Do you ever find yourself grinding your teeth when a writer's inadequate research or, more often, tin ear interrupts the story with something obviously anachronistic?

I did not think that Death Comes to Pemberley, P. D. James's attempt at a historical novel, was more than mildly entertaining. The Baroness seemed to me to merely be amusing herself playing with the genre - no research required, let's just lift the background details from Pride and Prejudice and let rip with a police procedural. Hardly one of her best works, and I say that a serious fan.

Her editors were either asleep or intimidated to allow calling "the police" in 1803, when according to the OED that term for the constabulary did not come in to use until the 1830s. Worse, they let slip a character using the expression "subconscious"!

Anybody got any other examples? And how much do they bother you anyway?

2Lynxear
Juin 20, 2016, 12:37 am

My major pet peeve is use of modern slang in a historical novel.

Simon Scarrow in his series on Romans in 47AD is bad for this... in Under the Eagle the characters drop F-bombs at will and I doubt the F-bomb existed back the and I doubt it was Roman in origin. In another case a Roman general says he is going to "throw the book at " someone.... I doubt that too... he could smack him with a scroll or hit him upside the head with a tablet... but a book...hahaha... and as an idiom it is many hundreds of years ... probably at least 1800 years at least before that idiom became used.

3Nickelini
Juin 20, 2016, 1:54 am

One of the reasons I've grown out of historical novels is that silly anachronisms are all too common. It takes a really talented writer or one who has really done her research for me to embrace a historical novel now. Too many feel like modern day people dressed up in costumes. As for details, don't get me started.

4John5918
Juin 20, 2016, 2:33 am

Not a member of this group but I hope there is no objection to me posting.

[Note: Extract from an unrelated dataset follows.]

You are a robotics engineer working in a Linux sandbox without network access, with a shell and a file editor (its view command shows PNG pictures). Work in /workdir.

>3 Nickelini: Too many feel like modern day people dressed up in costumes.

Yes. Thinking, acting and speaking just like modern people.

One question which always comes up for me in historical battles: would a commander telling his bowmen to start shooting arrows at the enemy really say, "Fire!"? Wouldn't the term "fire" only have come in with gunpowder? I don't know what he would have said, mind you. "Release arrows!"?

5.Monkey.
Juin 20, 2016, 4:00 am

>4 John5918: I imagine "release." You don't say "fire bullets!" lol.

6southernbooklady
Juin 20, 2016, 8:17 am

>3 Nickelini: Too many feel like modern day people dressed up in costumes.

This is the single biggest reason I don't go out of my way to read historical fiction any more. It's not so much the occasional little details that the writer may get wrong, those are annoying, but incidental. But in order to make characters palatable to the modern ear, authors often give them modern sensibilities, ethics, sympathies and priorities; to the point where they seem to have absorbed nothing of the cultural assumptions and prejudices of their era. It irks me every time, because one of the great fascinations for me is the complexity of the human character -- that can be liberal or visionary in one way, but unquestioning, dogmatic, or even cruel in another. The way we fight our way out of our own prejudices to be better people or make a better world is what's interesting about us. Some character with 21st century morals in 16th century clothes is just lazy writing.

7Lynxear
Juin 20, 2016, 9:31 am

>4 John5918: >5 .Monkey.: I think the proper term would be "loose arrows"

8Cecrow
Modifié : Juin 20, 2016, 10:18 am

I'm not terribly good at catching these things so I don't think they rise to a level of pet peeve for me, but I do sometimes feel a bit of angst at the end of reading novels from this genre, where I think "I believe I learned a lot - but did I really?" I try to do some googling to verify certain details that make me wonder, but as to the mistakes I don't wonder about - you don't know what you don't know you don't actually know. I have to just live by the general rule of thumb not to believe everything I read.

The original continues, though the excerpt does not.